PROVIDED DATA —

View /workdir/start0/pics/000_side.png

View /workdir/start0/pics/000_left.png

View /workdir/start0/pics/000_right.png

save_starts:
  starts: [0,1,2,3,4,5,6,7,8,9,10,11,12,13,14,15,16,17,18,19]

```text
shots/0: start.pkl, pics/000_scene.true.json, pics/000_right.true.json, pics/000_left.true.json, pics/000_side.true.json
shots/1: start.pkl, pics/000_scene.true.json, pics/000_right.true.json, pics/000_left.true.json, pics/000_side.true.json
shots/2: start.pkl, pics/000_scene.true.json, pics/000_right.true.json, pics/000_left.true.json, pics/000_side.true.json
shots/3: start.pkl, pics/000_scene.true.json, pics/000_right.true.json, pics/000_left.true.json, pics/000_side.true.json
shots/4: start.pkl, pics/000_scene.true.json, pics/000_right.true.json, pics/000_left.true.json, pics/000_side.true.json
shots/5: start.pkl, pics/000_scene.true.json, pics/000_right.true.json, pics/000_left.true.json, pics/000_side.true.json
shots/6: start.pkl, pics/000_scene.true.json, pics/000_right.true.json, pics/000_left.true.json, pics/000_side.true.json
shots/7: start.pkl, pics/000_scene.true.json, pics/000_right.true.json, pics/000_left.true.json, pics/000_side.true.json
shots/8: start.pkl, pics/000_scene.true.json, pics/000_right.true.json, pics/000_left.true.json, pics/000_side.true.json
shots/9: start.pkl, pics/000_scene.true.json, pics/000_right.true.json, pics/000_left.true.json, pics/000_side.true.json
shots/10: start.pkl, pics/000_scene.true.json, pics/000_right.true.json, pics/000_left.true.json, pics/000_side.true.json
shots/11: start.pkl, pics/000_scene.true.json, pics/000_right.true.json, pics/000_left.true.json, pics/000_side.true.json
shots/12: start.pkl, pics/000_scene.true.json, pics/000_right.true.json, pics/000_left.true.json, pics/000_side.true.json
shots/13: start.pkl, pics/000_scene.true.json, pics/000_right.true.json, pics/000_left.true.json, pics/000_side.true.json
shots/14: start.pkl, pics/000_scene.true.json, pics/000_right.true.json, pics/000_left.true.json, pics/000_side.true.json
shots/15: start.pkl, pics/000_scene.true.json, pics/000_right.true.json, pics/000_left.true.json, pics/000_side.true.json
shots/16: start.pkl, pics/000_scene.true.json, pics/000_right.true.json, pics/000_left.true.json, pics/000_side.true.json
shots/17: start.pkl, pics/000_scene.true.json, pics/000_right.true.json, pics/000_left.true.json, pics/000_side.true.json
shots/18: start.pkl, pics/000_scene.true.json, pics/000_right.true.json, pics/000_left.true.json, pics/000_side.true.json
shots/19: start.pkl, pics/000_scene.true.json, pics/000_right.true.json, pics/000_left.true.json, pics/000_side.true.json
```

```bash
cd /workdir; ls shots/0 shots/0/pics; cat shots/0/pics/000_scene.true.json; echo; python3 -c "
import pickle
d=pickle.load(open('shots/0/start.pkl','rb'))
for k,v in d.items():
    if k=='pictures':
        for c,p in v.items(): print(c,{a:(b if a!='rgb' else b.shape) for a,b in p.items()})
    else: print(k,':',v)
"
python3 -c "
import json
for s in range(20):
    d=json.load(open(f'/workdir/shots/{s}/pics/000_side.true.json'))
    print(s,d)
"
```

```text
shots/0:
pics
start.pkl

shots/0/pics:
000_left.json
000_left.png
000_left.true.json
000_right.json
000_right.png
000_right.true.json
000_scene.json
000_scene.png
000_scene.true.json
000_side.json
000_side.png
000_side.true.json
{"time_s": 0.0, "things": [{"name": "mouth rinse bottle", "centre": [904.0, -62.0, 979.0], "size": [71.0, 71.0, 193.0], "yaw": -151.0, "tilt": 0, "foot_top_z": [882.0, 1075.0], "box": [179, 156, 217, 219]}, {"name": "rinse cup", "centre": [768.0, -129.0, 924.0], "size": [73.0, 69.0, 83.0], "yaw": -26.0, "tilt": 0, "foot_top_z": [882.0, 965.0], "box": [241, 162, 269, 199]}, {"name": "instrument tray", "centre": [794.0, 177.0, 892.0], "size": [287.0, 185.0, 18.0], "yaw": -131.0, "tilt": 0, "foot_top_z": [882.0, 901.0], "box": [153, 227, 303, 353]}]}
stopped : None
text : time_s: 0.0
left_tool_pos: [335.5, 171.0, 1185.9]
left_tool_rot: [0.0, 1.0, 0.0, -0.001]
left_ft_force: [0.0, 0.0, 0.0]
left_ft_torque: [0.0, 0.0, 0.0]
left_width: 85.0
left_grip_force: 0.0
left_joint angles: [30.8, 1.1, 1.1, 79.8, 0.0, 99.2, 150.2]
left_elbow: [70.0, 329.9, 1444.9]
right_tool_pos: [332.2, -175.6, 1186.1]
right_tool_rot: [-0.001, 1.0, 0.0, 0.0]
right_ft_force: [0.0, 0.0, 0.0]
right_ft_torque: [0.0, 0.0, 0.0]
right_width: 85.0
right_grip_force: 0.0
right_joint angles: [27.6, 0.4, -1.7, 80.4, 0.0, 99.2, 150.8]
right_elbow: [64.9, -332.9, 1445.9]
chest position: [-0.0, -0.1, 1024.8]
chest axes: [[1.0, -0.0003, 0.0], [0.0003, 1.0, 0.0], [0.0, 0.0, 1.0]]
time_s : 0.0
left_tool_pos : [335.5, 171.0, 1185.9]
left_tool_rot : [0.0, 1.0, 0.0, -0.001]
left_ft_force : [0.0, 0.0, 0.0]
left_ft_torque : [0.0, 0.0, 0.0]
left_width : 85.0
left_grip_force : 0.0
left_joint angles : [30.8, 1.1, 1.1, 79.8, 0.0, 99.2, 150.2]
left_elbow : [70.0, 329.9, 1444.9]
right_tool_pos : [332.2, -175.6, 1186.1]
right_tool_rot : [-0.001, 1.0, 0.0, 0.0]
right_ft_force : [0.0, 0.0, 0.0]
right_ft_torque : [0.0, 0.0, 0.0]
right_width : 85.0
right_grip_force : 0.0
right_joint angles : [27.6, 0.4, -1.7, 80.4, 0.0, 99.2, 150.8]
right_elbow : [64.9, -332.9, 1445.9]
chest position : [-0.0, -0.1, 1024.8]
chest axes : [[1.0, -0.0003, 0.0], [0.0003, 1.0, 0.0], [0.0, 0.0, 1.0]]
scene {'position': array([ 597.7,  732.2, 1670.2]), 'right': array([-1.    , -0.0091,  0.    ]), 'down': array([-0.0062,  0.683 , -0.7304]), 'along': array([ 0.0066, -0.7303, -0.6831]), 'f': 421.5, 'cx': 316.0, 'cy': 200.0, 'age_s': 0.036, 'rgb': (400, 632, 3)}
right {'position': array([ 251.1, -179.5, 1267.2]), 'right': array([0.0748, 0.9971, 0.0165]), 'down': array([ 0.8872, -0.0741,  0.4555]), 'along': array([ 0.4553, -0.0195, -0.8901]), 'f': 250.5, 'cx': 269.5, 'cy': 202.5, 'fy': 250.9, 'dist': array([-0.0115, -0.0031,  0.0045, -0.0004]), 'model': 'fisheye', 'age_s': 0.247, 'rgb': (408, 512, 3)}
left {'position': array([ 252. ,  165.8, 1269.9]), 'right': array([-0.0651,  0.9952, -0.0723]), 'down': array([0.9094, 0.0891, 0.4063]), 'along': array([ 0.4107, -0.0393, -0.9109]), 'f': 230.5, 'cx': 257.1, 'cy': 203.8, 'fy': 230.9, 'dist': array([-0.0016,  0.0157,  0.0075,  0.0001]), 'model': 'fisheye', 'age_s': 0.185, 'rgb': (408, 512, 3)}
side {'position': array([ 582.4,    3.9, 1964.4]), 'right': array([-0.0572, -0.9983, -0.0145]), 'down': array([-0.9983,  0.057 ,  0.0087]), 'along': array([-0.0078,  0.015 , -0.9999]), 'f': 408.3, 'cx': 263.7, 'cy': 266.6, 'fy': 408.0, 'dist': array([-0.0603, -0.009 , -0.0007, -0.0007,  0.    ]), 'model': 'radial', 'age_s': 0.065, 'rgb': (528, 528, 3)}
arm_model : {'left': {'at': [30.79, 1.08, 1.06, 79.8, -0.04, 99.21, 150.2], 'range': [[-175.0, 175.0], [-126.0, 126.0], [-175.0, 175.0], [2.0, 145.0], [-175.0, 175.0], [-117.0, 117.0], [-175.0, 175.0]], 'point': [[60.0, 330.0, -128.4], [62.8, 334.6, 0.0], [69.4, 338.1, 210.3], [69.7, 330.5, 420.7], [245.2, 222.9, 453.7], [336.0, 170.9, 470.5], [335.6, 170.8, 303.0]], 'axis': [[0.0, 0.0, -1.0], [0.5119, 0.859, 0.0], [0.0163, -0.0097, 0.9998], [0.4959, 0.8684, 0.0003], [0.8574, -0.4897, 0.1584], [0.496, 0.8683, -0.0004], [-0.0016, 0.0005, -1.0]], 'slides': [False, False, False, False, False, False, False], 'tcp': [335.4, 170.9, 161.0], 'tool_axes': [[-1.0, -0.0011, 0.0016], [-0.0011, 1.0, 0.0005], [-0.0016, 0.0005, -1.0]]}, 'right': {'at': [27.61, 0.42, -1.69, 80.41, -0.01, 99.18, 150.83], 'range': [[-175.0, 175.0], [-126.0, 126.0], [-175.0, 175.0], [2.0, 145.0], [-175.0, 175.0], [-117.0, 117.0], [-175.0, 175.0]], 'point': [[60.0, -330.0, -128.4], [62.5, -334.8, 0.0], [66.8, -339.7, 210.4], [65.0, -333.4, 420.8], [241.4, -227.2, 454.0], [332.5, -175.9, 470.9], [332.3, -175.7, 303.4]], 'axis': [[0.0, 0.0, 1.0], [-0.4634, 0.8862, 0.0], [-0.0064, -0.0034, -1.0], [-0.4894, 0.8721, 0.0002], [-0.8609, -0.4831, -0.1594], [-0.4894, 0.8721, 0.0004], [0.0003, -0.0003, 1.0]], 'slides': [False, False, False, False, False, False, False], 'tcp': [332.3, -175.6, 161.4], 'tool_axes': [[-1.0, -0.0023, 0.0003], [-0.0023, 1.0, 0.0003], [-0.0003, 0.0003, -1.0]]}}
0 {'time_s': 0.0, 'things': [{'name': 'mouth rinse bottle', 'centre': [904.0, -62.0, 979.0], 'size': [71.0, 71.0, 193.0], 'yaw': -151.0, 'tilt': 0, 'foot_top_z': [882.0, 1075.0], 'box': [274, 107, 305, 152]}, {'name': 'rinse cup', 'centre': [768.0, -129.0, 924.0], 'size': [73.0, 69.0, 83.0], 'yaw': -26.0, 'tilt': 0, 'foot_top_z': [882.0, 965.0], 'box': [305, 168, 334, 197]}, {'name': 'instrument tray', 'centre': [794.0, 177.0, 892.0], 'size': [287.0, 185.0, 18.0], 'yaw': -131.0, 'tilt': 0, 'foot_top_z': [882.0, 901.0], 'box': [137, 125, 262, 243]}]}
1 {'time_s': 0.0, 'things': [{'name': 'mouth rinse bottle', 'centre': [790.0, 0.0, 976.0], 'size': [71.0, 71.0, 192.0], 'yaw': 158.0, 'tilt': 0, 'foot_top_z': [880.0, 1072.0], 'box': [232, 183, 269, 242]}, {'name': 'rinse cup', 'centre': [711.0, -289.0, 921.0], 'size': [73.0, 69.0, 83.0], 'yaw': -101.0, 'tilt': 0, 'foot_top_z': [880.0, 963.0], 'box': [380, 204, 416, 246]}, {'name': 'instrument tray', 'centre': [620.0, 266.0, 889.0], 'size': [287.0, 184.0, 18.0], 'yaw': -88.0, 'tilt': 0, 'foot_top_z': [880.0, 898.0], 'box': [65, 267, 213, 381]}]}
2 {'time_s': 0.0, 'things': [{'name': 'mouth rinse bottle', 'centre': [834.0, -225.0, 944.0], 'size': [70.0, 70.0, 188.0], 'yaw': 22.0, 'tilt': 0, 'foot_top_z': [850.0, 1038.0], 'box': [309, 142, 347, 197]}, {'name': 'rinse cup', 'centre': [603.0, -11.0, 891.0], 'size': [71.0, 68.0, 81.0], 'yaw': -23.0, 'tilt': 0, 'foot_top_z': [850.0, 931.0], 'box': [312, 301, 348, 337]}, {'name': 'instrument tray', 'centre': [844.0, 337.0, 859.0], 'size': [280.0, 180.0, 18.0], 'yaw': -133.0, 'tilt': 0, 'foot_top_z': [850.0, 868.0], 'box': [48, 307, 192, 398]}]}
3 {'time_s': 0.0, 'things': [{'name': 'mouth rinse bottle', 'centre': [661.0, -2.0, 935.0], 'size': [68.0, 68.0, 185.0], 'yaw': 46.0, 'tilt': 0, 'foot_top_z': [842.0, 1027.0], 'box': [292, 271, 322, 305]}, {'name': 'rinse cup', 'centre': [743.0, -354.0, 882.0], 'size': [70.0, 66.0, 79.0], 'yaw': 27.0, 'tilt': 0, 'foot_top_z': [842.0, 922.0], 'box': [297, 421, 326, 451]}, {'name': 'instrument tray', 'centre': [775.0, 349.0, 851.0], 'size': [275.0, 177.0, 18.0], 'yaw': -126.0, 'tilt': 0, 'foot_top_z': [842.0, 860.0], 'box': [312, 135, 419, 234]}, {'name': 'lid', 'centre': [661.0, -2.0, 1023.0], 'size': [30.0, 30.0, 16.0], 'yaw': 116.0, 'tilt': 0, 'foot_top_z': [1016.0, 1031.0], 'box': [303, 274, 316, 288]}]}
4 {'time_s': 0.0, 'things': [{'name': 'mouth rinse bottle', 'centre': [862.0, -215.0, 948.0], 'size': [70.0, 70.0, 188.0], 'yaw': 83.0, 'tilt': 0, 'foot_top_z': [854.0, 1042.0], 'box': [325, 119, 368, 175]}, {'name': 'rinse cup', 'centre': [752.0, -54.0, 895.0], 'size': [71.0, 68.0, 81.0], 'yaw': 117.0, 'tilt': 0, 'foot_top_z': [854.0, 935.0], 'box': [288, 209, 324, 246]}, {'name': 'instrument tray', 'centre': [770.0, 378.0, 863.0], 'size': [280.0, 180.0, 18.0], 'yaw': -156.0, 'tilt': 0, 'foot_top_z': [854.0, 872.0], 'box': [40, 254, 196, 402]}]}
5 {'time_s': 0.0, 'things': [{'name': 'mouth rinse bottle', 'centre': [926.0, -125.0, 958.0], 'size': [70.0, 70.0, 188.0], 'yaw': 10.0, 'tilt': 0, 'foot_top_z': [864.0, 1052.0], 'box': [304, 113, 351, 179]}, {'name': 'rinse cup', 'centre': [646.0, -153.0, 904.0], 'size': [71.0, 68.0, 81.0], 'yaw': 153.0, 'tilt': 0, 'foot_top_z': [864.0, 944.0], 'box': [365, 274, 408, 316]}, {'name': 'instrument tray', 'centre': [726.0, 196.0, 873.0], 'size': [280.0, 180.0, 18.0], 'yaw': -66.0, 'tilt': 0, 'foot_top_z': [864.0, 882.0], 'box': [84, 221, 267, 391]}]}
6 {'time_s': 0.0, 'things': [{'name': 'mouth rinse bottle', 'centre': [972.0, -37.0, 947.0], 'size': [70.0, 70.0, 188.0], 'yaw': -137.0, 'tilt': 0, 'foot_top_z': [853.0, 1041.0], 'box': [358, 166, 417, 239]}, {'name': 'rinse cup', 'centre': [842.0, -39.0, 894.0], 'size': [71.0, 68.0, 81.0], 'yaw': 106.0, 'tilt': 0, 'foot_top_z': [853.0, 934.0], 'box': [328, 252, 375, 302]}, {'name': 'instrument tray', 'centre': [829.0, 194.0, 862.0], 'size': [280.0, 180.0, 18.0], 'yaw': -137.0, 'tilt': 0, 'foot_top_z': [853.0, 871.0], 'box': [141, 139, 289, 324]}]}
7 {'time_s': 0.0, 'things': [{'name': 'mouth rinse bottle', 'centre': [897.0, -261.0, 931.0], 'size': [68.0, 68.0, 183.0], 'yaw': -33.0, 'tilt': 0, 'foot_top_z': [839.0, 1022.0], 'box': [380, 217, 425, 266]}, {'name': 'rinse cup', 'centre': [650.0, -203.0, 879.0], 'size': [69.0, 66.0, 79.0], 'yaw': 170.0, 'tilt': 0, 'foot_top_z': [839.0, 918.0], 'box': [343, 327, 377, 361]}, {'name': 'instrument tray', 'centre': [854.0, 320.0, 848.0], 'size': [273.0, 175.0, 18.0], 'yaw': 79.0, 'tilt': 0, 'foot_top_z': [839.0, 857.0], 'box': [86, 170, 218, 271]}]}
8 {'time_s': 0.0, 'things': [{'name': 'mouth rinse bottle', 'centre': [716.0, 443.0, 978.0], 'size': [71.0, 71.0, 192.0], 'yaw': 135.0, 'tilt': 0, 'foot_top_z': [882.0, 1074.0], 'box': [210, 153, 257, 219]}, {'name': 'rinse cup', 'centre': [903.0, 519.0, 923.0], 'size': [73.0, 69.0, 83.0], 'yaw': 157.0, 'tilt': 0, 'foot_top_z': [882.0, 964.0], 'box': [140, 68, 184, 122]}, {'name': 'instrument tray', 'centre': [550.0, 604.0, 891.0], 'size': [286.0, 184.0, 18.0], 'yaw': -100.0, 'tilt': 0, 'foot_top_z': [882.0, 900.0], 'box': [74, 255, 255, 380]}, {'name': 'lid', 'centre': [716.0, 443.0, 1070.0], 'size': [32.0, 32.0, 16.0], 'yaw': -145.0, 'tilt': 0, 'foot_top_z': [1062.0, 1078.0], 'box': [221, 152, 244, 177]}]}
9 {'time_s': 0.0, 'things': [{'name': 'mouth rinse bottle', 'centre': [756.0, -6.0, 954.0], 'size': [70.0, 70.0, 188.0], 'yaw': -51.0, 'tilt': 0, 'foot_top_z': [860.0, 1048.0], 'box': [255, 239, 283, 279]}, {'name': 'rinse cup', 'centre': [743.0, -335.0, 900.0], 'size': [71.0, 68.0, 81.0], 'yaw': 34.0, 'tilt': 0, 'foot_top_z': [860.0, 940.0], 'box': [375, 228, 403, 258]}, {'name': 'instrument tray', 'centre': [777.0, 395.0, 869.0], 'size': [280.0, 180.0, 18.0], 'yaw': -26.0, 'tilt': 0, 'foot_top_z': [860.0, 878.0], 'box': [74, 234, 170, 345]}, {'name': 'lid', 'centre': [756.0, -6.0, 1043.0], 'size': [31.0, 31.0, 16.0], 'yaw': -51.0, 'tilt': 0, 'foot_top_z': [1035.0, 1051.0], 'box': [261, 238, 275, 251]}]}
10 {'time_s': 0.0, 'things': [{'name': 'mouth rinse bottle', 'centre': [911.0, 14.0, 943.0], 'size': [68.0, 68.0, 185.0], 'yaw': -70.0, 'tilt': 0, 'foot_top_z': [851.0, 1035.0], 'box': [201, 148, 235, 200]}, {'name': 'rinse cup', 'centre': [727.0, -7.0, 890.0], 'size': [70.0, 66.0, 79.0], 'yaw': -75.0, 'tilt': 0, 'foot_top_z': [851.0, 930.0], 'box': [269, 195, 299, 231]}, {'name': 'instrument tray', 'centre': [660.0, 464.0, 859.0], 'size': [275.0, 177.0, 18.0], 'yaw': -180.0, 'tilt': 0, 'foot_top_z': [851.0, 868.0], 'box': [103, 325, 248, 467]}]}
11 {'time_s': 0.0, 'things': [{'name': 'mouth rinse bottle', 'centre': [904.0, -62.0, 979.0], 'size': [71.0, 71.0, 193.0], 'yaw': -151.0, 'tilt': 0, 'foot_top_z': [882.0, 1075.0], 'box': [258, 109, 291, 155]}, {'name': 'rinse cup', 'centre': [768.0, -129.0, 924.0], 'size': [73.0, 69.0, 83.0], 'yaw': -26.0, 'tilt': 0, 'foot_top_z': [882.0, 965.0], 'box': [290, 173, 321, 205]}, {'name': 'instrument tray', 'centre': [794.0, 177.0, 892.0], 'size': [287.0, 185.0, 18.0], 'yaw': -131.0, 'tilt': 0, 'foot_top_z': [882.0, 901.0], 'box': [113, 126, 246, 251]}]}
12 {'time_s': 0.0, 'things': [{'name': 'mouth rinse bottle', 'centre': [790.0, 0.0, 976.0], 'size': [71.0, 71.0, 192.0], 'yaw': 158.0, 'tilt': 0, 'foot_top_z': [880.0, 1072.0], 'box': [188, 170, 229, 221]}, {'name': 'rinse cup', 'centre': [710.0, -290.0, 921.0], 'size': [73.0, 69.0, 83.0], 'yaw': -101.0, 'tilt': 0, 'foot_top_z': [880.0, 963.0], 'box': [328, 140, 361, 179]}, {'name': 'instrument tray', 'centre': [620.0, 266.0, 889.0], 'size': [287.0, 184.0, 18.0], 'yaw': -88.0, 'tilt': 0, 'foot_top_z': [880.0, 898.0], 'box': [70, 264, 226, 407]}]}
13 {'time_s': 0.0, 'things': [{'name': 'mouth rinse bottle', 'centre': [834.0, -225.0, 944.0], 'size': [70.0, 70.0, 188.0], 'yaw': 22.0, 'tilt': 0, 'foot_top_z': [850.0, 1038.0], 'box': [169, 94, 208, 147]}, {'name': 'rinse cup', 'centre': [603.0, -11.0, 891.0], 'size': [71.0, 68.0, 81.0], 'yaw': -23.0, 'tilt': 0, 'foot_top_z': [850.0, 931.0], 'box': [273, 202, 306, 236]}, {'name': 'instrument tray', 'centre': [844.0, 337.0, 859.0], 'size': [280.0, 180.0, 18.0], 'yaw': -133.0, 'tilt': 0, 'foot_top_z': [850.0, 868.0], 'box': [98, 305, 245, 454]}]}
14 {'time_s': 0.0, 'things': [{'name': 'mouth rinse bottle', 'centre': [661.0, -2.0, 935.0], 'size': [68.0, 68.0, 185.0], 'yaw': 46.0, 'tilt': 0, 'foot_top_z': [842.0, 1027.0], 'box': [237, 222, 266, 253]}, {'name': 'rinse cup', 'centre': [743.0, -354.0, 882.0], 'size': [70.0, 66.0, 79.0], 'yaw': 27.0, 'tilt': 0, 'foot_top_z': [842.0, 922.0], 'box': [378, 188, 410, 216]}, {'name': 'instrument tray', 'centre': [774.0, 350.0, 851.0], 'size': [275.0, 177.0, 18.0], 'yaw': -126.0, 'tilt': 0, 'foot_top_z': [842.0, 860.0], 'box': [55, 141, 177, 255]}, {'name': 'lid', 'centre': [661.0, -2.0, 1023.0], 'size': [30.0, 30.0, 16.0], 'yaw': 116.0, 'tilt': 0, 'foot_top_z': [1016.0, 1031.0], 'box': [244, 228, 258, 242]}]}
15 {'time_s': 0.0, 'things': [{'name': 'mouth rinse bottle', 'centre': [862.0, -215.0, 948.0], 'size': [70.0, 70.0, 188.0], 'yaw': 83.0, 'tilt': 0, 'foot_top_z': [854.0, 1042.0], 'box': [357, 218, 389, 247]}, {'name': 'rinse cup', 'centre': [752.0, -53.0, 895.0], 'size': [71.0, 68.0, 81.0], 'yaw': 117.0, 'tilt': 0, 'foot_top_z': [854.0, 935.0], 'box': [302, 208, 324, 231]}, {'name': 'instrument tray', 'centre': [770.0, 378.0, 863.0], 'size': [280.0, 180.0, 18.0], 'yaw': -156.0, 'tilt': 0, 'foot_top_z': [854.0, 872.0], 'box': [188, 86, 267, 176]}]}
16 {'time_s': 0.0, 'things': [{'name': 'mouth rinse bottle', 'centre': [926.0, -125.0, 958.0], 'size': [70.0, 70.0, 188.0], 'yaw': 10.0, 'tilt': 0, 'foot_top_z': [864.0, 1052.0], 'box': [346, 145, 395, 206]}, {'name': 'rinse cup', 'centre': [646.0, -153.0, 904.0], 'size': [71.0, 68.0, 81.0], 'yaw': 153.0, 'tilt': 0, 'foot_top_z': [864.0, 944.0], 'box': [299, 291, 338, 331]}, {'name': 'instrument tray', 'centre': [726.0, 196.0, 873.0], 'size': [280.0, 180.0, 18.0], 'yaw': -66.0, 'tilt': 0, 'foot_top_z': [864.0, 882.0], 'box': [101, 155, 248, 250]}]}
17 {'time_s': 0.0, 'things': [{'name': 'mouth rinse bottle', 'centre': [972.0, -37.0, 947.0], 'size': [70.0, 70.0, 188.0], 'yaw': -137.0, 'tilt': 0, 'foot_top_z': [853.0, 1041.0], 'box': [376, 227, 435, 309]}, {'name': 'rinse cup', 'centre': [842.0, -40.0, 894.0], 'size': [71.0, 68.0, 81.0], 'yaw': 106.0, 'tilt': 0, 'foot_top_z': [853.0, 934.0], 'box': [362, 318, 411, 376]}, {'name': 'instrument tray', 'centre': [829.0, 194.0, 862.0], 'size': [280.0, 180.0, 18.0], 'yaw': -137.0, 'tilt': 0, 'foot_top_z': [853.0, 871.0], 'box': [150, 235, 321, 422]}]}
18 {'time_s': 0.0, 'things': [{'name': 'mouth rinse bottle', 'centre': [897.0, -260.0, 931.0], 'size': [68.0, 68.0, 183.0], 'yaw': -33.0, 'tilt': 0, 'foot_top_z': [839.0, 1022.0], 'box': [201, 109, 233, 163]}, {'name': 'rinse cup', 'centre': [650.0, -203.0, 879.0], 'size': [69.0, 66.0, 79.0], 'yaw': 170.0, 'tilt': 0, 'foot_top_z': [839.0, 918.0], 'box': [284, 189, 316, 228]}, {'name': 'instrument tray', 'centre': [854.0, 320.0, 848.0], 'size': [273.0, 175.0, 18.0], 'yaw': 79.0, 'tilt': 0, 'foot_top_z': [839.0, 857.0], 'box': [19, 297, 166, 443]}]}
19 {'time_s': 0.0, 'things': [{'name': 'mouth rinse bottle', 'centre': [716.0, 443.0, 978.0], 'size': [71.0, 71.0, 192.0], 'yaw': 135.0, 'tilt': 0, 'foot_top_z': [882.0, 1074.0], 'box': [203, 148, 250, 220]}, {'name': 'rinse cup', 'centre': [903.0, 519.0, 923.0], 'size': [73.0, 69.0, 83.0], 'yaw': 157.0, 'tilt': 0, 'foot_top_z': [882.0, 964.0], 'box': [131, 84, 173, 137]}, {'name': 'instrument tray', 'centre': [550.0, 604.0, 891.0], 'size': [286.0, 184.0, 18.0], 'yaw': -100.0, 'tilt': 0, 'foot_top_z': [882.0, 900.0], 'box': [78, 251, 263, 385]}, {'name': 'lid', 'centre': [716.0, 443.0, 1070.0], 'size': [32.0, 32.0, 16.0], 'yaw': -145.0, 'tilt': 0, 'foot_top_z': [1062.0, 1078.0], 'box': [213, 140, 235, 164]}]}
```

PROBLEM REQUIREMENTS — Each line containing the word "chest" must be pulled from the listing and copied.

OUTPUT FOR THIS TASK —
chest position: [-0.0, -0.1, 1024.8]
chest axes: [[1.0, -0.0003, 0.0], [0.0003, 1.0, 0.0], [0.0, 0.0, 1.0]]
chest position : [-0.0, -0.1, 1024.8]
chest axes : [[1.0, -0.0003, 0.0], [0.0003, 1.0, 0.0], [0.0, 0.0, 1.0]]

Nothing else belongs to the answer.